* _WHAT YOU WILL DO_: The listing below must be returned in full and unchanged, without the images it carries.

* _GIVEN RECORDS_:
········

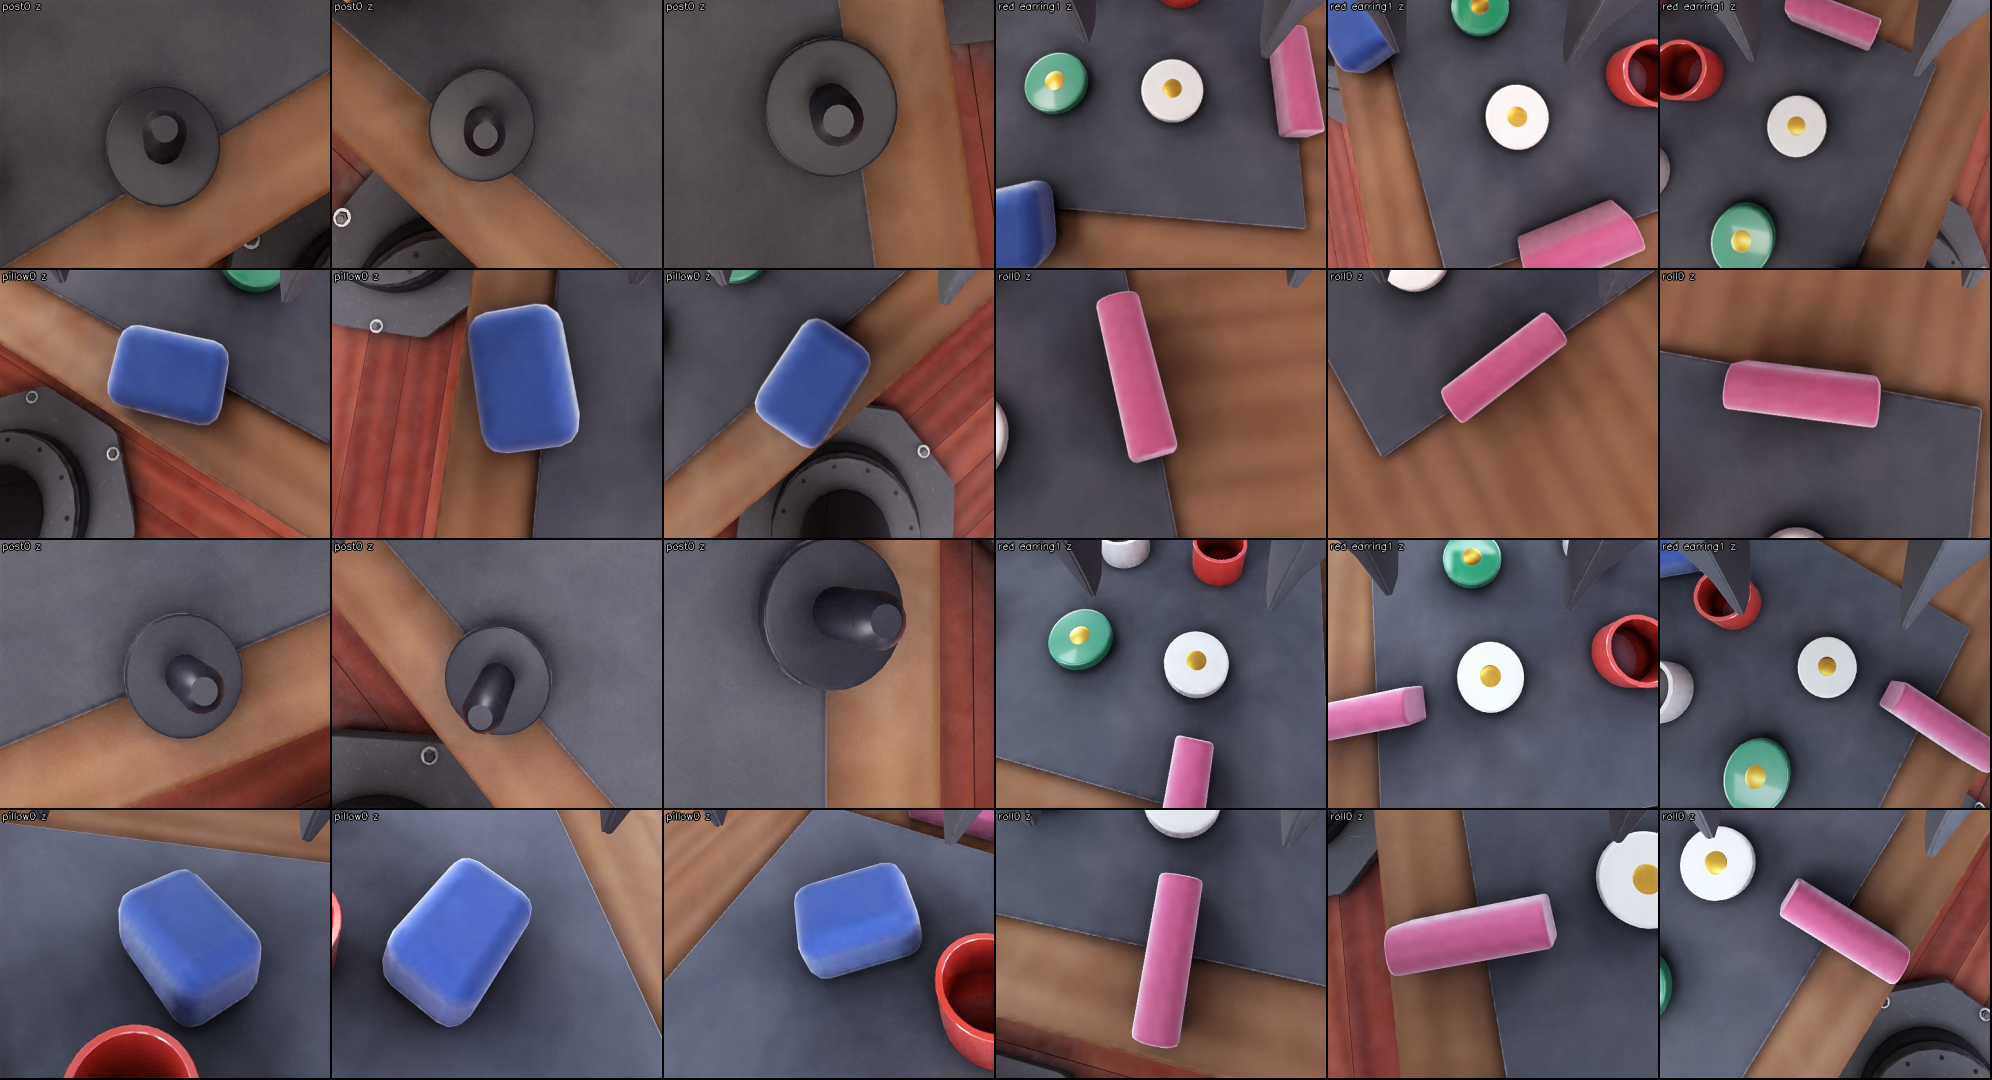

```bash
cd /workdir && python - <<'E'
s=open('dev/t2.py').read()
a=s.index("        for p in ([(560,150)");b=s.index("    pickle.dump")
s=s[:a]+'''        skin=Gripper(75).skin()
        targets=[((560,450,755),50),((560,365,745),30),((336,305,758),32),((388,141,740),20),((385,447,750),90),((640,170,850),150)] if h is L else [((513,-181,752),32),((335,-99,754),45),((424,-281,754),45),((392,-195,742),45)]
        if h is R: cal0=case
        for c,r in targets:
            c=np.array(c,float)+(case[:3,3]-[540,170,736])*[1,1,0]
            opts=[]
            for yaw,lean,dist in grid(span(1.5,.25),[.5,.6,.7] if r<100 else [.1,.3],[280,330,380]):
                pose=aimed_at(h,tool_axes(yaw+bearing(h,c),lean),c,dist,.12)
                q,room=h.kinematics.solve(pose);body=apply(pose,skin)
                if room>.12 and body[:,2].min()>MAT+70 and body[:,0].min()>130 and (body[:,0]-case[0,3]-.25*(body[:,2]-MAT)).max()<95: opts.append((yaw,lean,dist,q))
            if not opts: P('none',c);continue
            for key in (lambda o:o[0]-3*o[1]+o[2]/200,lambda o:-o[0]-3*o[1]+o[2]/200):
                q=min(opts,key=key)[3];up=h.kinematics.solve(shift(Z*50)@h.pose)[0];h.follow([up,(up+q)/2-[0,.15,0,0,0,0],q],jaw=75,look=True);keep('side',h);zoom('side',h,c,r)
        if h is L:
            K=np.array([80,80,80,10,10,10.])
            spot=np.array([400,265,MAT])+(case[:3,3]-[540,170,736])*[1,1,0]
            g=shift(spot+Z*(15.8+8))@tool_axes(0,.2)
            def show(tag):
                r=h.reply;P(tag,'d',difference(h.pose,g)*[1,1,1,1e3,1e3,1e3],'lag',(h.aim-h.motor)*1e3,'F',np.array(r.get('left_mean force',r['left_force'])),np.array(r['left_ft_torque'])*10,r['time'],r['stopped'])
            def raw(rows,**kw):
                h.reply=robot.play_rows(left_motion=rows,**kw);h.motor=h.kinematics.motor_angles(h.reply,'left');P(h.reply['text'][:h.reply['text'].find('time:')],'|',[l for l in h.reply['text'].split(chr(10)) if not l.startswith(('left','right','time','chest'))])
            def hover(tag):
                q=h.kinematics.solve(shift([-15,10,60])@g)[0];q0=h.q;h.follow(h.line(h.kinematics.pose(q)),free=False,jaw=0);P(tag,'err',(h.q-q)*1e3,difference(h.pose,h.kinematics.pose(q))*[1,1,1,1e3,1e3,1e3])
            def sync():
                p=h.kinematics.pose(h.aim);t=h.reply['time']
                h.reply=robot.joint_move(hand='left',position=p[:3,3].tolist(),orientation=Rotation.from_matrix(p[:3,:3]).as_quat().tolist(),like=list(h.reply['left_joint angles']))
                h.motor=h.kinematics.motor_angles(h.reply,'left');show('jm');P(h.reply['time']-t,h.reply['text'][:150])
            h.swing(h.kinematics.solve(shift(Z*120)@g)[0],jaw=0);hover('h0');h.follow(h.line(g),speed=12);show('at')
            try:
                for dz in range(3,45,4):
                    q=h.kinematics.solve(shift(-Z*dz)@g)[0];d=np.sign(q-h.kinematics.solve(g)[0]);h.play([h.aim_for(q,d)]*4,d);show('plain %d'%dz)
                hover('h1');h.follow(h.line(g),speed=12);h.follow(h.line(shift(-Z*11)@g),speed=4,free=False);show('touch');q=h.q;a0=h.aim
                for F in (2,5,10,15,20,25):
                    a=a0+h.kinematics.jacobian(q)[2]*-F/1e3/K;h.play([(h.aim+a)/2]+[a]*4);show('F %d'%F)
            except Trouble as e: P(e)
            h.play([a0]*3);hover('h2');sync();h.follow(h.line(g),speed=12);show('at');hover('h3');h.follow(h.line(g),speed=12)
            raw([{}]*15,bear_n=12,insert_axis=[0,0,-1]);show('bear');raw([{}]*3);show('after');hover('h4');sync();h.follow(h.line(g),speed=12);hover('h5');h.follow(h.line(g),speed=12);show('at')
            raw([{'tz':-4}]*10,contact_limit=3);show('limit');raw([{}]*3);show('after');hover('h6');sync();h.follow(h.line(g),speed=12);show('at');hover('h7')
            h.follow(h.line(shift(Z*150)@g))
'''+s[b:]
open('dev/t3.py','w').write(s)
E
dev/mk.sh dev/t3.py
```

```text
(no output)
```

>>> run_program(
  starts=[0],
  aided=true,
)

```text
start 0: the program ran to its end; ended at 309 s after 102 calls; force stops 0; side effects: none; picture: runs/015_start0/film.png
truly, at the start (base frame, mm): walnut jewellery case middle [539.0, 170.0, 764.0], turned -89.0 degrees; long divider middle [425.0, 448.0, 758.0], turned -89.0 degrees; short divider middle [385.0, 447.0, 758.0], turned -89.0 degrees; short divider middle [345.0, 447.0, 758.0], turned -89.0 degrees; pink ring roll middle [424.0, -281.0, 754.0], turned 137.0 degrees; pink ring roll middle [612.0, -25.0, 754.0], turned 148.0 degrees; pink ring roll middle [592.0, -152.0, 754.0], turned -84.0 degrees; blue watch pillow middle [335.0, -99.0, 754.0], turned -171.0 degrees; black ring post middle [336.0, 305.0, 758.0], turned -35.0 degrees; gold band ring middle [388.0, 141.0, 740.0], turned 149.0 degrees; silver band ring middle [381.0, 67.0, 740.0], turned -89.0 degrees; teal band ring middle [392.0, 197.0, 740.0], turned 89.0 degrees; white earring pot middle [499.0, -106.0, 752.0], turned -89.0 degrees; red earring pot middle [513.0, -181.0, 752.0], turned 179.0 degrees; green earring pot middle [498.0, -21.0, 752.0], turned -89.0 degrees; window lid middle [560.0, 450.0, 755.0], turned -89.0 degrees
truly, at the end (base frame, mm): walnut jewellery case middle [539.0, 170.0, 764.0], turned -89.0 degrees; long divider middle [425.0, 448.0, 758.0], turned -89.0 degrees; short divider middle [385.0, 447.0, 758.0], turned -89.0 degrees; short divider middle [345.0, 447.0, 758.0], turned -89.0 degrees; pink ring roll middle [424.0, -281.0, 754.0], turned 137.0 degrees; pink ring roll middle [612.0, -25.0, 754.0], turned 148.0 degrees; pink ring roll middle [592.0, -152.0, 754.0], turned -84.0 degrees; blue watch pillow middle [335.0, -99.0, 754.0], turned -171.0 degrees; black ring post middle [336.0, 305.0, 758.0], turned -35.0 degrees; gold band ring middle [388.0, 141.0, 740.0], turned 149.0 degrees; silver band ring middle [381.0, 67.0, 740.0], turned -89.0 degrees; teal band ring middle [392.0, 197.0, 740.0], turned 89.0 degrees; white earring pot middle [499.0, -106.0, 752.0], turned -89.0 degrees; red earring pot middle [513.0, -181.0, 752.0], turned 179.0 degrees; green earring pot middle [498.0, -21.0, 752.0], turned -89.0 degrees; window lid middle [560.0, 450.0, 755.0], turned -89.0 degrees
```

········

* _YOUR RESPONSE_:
```bash
cd /workdir && python - <<'E'
s=open('dev/t2.py').read()
a=s.index("        for p in ([(560,150)");b=s.index("    pickle.dump")
s=s[:a]+'''        skin=Gripper(75).skin()
        targets=[((560,450,755),50),((560,365,745),30),((336,305,758),32),((388,141,740),20),((385,447,750),90),((640,170,850),150)] if h is L else [((513,-181,752),32),((335,-99,754),45),((424,-281,754),45),((392,-195,742),45)]
        if h is R: cal0=case
        for c,r in targets:
            c=np.array(c,float)+(case[:3,3]-[540,170,736])*[1,1,0]
            opts=[]
            for yaw,lean,dist in grid(span(1.5,.25),[.5,.6,.7] if r<100 else [.1,.3],[280,330,380]):
                pose=aimed_at(h,tool_axes(yaw+bearing(h,c),lean),c,dist,.12)
                q,room=h.kinematics.solve(pose);body=apply(pose,skin)
                if room>.12 and body[:,2].min()>MAT+70 and body[:,0].min()>130 and (body[:,0]-case[0,3]-.25*(body[:,2]-MAT)).max()<95: opts.append((yaw,lean,dist,q))
            if not opts: P('none',c);continue
            for key in (lambda o:o[0]-3*o[1]+o[2]/200,lambda o:-o[0]-3*o[1]+o[2]/200):
                q=min(opts,key=key)[3];up=h.kinematics.solve(shift(Z*50)@h.pose)[0];h.follow([up,(up+q)/2-[0,.15,0,0,0,0],q],jaw=75,look=True);keep('side',h);zoom('side',h,c,r)
        if h is L:
            K=np.array([80,80,80,10,10,10.])
            spot=np.array([400,265,MAT])+(case[:3,3]-[540,170,736])*[1,1,0]
            g=shift(spot+Z*(15.8+8))@tool_axes(0,.2)
            def show(tag):
                r=h.reply;P(tag,'d',difference(h.pose,g)*[1,1,1,1e3,1e3,1e3],'lag',(h.aim-h.motor)*1e3,'F',np.array(r.get('left_mean force',r['left_force'])),np.array(r['left_ft_torque'])*10,r['time'],r['stopped'])
            def raw(rows,**kw):
                h.reply=robot.play_rows(left_motion=rows,**kw);h.motor=h.kinematics.motor_angles(h.reply,'left');P(h.reply['text'][:h.reply['text'].find('time:')],'|',[l for l in h.reply['text'].split(chr(10)) if not l.startswith(('left','right','time','chest'))])
            def hover(tag):
                q=h.kinematics.solve(shift([-15,10,60])@g)[0];q0=h.q;h.follow(h.line(h.kinematics.pose(q)),free=False,jaw=0);P(tag,'err',(h.q-q)*1e3,difference(h.pose,h.kinematics.pose(q))*[1,1,1,1e3,1e3,1e3])
            def sync():
                p=h.kinematics.pose(h.aim);t=h.reply['time']
                h.reply=robot.joint_move(hand='left',position=p[:3,3].tolist(),orientation=Rotation.from_matrix(p[:3,:3]).as_quat().tolist(),like=list(h.reply['left_joint angles']))
                h.motor=h.kinematics.motor_angles(h.reply,'left');show('jm');P(h.reply['time']-t,h.reply['text'][:150])
            h.swing(h.kinematics.solve(shift(Z*120)@g)[0],jaw=0);hover('h0');h.follow(h.line(g),speed=12);show('at')
            try:
                for dz in range(3,45,4):
                    q=h.kinematics.solve(shift(-Z*dz)@g)[0];d=np.sign(q-h.kinematics.solve(g)[0]);h.play([h.aim_for(q,d)]*4,d);show('plain %d'%dz)
                hover('h1');h.follow(h.line(g),speed=12);h.follow(h.line(shift(-Z*11)@g),speed=4,free=False);show('touch');q=h.q;a0=h.aim
                for F in (2,5,10,15,20,25):
                    a=a0+h.kinematics.jacobian(q)[2]*-F/1e3/K;h.play([(h.aim+a)/2]+[a]*4);show('F %d'%F)
            except Trouble as e: P(e)
            h.play([a0]*3);hover('h2');sync();h.follow(h.line(g),speed=12);show('at');hover('h3');h.follow(h.line(g),speed=12)
            raw([{}]*15,bear_n=12,insert_axis=[0,0,-1]);show('bear');raw([{}]*3);show('after');hover('h4');sync();h.follow(h.line(g),speed=12);hover('h5');h.follow(h.line(g),speed=12);show('at')
            raw([{'tz':-4}]*10,contact_limit=3);show('limit');raw([{}]*3);show('after');hover('h6');sync();h.follow(h.line(g),speed=12);show('at');hover('h7')
            h.follow(h.line(shift(Z*150)@g))
'''+s[b:]
open('dev/t3.py','w').write(s)
E
dev/mk.sh dev/t3.py
```

```text
(no output)
```

>>> run_program(
  starts=[0],
  aided=true,
)

```text
start 0: the program ran to its end; ended at 309 s after 102 calls; force stops 0; side effects: none; picture: runs/015_start0/film.png
truly, at the start (base frame, mm): walnut jewellery case middle [539.0, 170.0, 764.0], turned -89.0 degrees; long divider middle [425.0, 448.0, 758.0], turned -89.0 degrees; short divider middle [385.0, 447.0, 758.0], turned -89.0 degrees; short divider middle [345.0, 447.0, 758.0], turned -89.0 degrees; pink ring roll middle [424.0, -281.0, 754.0], turned 137.0 degrees; pink ring roll middle [612.0, -25.0, 754.0], turned 148.0 degrees; pink ring roll middle [592.0, -152.0, 754.0], turned -84.0 degrees; blue watch pillow middle [335.0, -99.0, 754.0], turned -171.0 degrees; black ring post middle [336.0, 305.0, 758.0], turned -35.0 degrees; gold band ring middle [388.0, 141.0, 740.0], turned 149.0 degrees; silver band ring middle [381.0, 67.0, 740.0], turned -89.0 degrees; teal band ring middle [392.0, 197.0, 740.0], turned 89.0 degrees; white earring pot middle [499.0, -106.0, 752.0], turned -89.0 degrees; red earring pot middle [513.0, -181.0, 752.0], turned 179.0 degrees; green earring pot middle [498.0, -21.0, 752.0], turned -89.0 degrees; window lid middle [560.0, 450.0, 755.0], turned -89.0 degrees
truly, at the end (base frame, mm): walnut jewellery case middle [539.0, 170.0, 764.0], turned -89.0 degrees; long divider middle [425.0, 448.0, 758.0], turned -89.0 degrees; short divider middle [385.0, 447.0, 758.0], turned -89.0 degrees; short divider middle [345.0, 447.0, 758.0], turned -89.0 degrees; pink ring roll middle [424.0, -281.0, 754.0], turned 137.0 degrees; pink ring roll middle [612.0, -25.0, 754.0], turned 148.0 degrees; pink ring roll middle [592.0, -152.0, 754.0], turned -84.0 degrees; blue watch pillow middle [335.0, -99.0, 754.0], turned -171.0 degrees; black ring post middle [336.0, 305.0, 758.0], turned -35.0 degrees; gold band ring middle [388.0, 141.0, 740.0], turned 149.0 degrees; silver band ring middle [381.0, 67.0, 740.0], turned -89.0 degrees; teal band ring middle [392.0, 197.0, 740.0], turned 89.0 degrees; white earring pot middle [499.0, -106.0, 752.0], turned -89.0 degrees; red earring pot middle [513.0, -181.0, 752.0], turned 179.0 degrees; green earring pot middle [498.0, -21.0, 752.0], turned -89.0 degrees; window lid middle [560.0, 450.0, 755.0], turned -89.0 degrees
```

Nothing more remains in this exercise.